Robię piwo imbirowe, staromodnym sposobem z rośliną. Roślina to jamjar, który codziennie karmię jedną łyżeczką cukru i sproszkowanym imbirem.
Niedługo jadę na wakacje, na kilka tygodni. Uprawiam tę roślinę od kilku miesięcy i robi się naprawdę ładna i nie chcę zaczynać od nowa. Co mogę zrobić, żeby je zakonserwować pod nieobecność?
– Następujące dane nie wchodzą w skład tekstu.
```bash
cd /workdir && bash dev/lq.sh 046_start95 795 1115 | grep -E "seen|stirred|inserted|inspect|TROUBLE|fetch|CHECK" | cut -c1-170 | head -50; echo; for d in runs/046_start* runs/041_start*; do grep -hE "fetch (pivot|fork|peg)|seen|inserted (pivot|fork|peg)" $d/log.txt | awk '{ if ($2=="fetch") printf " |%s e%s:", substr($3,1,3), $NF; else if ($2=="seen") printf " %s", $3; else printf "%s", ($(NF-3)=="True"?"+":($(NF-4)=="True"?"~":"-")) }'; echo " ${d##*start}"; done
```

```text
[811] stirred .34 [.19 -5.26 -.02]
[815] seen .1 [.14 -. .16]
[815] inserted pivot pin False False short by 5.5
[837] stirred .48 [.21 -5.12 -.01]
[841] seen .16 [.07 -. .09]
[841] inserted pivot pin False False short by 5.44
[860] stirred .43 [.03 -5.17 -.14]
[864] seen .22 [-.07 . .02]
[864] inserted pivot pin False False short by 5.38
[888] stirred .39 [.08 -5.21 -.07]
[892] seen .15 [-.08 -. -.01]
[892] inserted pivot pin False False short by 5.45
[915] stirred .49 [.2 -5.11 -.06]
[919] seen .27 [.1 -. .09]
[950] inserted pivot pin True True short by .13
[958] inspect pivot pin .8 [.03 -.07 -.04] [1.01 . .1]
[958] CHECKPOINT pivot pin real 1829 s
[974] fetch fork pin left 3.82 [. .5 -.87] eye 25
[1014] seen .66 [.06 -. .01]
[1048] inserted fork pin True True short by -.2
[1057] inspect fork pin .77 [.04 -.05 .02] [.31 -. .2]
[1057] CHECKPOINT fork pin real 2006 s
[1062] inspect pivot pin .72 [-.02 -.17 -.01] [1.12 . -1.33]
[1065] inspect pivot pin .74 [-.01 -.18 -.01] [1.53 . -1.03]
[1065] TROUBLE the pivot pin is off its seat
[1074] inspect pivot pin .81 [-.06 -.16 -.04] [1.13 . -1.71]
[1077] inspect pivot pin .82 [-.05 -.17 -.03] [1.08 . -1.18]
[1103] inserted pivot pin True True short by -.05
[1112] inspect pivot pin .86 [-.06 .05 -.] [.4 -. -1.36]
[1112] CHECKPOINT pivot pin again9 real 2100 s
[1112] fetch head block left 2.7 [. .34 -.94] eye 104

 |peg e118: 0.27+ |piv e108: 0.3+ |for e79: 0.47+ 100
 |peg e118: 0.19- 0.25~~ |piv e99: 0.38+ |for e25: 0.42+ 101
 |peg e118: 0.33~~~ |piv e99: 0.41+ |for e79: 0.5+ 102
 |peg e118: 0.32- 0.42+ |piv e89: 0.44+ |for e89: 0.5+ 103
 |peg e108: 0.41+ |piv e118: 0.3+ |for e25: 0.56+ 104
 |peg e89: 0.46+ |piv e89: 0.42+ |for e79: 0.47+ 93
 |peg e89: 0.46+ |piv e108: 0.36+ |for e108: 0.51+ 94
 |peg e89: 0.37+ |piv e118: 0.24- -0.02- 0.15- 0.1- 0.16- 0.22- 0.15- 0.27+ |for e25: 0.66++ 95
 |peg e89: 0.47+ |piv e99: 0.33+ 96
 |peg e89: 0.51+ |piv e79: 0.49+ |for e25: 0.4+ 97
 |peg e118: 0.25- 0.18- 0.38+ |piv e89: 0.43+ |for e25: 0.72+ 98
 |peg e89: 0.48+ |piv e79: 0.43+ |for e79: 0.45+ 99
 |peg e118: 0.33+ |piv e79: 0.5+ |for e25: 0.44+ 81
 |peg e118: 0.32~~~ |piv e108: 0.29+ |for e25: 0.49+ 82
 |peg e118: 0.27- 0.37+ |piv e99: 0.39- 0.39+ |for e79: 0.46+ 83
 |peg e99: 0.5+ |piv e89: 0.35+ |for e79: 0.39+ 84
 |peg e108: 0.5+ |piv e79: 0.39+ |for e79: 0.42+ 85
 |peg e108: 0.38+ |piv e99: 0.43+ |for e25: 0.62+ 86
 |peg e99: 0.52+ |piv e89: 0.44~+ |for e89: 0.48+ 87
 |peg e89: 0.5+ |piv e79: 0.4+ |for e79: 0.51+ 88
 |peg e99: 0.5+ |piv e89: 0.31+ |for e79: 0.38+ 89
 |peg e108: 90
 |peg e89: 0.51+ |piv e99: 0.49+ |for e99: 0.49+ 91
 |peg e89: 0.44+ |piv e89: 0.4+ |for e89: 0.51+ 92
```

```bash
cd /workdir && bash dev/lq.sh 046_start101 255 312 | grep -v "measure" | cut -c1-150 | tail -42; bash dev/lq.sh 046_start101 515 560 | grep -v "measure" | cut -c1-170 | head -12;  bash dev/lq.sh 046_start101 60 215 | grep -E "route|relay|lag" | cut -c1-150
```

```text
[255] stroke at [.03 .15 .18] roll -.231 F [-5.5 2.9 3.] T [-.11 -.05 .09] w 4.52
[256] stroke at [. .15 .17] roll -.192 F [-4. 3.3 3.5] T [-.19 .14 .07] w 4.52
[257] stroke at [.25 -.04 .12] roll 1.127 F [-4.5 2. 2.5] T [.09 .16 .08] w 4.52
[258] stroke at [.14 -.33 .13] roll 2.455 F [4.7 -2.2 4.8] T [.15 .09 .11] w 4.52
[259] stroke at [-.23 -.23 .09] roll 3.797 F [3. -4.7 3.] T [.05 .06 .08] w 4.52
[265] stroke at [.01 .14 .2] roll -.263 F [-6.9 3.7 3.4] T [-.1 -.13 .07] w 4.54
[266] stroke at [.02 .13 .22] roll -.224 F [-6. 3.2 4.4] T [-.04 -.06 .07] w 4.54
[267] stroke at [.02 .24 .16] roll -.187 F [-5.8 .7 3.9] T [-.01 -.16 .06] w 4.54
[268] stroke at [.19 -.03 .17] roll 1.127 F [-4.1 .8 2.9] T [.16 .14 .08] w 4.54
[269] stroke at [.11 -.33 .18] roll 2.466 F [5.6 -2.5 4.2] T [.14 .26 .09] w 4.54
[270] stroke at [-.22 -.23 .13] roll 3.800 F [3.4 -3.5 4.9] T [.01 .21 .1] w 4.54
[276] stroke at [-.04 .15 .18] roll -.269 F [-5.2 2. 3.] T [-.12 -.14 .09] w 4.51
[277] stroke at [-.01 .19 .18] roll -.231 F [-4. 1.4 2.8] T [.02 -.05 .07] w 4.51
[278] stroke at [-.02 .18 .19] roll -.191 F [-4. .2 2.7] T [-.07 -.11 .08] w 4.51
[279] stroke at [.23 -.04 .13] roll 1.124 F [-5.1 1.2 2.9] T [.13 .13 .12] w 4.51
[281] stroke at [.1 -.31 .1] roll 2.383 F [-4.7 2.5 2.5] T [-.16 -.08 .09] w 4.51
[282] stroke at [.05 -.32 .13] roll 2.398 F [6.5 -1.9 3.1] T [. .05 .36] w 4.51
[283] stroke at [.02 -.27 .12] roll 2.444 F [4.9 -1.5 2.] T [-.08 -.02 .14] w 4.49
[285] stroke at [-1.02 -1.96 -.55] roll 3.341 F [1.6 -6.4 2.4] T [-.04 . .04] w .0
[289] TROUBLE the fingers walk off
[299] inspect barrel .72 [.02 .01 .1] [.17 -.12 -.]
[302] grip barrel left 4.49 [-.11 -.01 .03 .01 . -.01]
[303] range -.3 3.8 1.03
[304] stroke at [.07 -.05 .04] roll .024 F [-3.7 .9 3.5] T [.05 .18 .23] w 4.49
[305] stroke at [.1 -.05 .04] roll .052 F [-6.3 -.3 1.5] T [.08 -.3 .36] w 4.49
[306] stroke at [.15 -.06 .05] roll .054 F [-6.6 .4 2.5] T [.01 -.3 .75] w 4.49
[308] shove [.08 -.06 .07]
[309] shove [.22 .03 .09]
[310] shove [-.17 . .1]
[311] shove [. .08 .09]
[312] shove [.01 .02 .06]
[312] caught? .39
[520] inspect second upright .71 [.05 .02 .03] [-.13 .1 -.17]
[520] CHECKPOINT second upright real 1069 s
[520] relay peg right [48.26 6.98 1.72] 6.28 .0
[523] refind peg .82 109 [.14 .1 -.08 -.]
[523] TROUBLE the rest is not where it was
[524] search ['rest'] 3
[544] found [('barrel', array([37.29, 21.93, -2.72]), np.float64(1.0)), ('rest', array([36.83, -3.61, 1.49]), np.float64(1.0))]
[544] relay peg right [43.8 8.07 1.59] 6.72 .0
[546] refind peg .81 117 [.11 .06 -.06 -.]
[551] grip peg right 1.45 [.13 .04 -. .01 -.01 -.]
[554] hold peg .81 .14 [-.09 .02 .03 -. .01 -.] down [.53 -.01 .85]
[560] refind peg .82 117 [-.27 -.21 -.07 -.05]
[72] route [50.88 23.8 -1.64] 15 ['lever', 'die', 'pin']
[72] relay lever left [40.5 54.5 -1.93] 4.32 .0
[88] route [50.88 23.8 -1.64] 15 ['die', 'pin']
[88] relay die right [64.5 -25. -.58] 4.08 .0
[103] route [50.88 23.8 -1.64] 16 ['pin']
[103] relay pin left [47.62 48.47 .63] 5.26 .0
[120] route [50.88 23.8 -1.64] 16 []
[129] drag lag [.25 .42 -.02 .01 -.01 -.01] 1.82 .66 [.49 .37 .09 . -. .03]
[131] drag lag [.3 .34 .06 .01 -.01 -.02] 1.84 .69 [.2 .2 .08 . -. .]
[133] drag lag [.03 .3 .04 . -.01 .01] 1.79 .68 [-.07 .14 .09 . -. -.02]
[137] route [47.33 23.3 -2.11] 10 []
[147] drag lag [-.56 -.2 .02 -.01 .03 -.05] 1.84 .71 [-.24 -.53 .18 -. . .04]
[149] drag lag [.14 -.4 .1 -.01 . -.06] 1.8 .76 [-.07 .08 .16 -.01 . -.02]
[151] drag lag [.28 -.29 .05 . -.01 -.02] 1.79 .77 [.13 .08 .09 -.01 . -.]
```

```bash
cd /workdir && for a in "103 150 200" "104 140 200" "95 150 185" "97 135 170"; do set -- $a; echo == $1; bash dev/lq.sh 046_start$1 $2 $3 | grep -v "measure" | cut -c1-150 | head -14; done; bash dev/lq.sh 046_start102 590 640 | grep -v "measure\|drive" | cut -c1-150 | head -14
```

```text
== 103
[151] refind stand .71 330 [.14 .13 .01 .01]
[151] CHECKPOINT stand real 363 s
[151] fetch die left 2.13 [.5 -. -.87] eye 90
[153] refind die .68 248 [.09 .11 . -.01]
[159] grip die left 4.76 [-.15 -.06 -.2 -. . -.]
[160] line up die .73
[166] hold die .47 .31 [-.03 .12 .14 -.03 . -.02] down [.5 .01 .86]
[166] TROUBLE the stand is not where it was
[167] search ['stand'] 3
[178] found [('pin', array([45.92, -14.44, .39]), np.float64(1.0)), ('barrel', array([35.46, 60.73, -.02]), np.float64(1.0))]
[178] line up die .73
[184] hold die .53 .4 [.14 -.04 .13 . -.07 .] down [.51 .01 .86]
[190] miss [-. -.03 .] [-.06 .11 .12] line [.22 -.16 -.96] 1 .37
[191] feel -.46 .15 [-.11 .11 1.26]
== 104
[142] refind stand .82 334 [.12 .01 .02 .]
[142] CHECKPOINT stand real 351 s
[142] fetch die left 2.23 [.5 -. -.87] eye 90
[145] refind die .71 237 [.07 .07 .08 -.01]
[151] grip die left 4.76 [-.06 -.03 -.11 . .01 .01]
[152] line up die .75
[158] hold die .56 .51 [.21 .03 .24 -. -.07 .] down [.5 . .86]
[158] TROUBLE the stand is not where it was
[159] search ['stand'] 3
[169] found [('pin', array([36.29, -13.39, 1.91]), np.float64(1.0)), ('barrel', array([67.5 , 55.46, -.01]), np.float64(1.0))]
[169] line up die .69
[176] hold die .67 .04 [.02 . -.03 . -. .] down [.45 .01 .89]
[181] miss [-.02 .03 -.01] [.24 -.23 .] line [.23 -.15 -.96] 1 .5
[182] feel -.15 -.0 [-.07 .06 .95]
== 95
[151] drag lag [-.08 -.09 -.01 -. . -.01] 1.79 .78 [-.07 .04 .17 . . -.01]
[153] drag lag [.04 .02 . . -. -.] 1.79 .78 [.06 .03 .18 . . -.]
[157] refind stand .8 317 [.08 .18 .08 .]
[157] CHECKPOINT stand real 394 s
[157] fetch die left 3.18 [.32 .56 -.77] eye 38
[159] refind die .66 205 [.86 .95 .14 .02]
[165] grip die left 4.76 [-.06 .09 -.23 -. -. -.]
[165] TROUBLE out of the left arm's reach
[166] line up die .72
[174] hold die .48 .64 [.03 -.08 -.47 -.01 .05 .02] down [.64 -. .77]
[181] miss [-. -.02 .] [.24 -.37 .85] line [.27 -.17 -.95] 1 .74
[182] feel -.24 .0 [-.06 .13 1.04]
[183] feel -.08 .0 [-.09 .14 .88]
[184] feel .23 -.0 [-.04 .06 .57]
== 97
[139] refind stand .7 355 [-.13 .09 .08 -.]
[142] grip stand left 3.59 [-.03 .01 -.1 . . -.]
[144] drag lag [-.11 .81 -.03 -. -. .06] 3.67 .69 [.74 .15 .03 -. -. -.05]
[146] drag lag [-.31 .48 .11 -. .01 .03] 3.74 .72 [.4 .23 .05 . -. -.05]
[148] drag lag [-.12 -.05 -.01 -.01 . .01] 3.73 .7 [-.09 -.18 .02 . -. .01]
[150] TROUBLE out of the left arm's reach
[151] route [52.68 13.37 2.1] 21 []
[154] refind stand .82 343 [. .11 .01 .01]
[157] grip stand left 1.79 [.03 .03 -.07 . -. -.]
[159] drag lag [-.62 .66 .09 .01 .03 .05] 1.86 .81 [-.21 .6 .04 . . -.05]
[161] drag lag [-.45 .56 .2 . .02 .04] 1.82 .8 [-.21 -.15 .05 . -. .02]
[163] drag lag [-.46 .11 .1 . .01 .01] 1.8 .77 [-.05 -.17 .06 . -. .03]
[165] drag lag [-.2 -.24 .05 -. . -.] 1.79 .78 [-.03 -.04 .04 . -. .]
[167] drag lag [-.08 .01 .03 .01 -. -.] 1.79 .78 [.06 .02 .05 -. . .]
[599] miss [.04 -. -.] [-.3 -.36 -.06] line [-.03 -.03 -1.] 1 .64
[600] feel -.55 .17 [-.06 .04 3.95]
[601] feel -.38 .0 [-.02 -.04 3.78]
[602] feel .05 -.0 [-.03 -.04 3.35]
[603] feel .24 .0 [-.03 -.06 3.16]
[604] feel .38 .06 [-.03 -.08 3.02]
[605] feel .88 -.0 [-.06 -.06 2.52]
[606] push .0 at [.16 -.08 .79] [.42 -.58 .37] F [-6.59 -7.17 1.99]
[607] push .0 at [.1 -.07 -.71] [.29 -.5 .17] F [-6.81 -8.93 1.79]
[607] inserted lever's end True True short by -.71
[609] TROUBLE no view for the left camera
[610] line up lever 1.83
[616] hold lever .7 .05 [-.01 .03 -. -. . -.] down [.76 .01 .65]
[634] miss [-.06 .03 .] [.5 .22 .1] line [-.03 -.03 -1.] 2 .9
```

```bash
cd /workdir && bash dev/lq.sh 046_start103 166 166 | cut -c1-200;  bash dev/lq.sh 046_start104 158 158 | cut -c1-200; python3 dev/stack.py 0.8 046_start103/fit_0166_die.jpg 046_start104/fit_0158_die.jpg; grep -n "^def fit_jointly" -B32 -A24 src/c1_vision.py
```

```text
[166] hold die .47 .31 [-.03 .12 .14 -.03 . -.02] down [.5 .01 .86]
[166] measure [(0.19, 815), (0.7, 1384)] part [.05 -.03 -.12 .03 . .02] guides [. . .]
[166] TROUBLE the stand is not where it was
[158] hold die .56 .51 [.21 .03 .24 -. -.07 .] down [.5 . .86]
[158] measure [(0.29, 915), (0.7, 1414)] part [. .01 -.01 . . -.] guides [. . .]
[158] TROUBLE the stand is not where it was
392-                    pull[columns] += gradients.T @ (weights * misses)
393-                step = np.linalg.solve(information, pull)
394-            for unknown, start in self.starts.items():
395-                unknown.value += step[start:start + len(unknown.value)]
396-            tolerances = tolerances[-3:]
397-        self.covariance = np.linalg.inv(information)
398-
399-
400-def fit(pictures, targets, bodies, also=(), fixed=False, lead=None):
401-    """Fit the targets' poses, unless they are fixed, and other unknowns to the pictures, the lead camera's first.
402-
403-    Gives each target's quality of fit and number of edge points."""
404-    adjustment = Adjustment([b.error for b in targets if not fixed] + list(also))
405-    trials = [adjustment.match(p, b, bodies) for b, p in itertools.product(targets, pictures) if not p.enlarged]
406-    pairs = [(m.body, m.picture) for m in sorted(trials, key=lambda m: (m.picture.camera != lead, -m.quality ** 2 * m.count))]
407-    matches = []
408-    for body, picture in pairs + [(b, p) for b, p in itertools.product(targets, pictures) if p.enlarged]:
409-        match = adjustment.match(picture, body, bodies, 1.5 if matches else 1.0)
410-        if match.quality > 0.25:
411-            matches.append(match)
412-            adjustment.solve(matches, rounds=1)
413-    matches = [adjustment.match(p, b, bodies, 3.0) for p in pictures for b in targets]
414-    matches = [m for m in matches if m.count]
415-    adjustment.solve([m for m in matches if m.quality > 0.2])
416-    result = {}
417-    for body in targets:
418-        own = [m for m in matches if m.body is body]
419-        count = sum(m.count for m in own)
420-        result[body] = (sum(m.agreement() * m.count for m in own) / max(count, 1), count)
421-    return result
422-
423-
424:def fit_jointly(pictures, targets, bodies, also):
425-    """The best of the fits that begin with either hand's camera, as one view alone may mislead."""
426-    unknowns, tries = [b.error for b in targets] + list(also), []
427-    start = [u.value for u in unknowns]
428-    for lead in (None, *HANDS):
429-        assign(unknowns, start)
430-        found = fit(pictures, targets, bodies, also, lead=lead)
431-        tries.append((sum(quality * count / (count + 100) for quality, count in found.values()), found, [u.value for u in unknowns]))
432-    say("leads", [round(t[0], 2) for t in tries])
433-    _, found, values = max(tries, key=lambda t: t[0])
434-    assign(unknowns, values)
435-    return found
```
Mam dostęp do lodówki (około 3ºC) i zamrażarki (około -10ºC). Biorąc pod uwagę, że roślina jest dość złożoną symbiotyczną mieszanką drożdży i bakterii, czy mogę zatrzymać ich metabolizm po prostu wkładając ją do lodówki? Czy mogę go zamrozić bez całkowitego zabicia?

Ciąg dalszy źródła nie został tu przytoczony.